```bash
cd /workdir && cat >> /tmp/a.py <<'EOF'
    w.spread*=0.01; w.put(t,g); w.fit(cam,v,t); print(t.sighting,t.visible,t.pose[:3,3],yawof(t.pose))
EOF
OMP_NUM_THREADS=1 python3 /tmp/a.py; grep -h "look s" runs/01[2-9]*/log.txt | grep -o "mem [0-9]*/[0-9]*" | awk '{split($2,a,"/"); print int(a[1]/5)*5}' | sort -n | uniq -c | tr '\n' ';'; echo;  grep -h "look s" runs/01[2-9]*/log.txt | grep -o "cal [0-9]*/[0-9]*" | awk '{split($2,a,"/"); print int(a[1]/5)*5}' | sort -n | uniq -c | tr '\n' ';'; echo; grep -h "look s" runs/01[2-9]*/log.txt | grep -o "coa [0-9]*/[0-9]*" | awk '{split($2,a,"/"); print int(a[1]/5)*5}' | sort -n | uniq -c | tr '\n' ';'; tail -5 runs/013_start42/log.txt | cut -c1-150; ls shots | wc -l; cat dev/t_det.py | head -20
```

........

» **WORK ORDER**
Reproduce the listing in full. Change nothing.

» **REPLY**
```bash
cd /workdir && cat >> /tmp/a.py <<'EOF'
    w.spread*=0.01; w.put(t,g); w.fit(cam,v,t); print(t.sighting,t.visible,t.pose[:3,3],yawof(t.pose))
EOF
OMP_NUM_THREADS=1 python3 /tmp/a.py; grep -h "look s" runs/01[2-9]*/log.txt | grep -o "mem [0-9]*/[0-9]*" | awk '{split($2,a,"/"); print int(a[1]/5)*5}' | sort -n | uniq -c | tr '\n' ';'; echo;  grep -h "look s" runs/01[2-9]*/log.txt | grep -o "cal [0-9]*/[0-9]*" | awk '{split($2,a,"/"); print int(a[1]/5)*5}' | sort -n | uniq -c | tr '\n' ';'; echo; grep -h "look s" runs/01[2-9]*/log.txt | grep -o "coa [0-9]*/[0-9]*" | awk '{split($2,a,"/"); print int(a[1]/5)*5}' | sort -n | uniq -c | tr '\n' ';'; tail -5 runs/013_start42/log.txt | cut -c1-150; ls shots | wc -l; cat dev/t_det.py | head -20
```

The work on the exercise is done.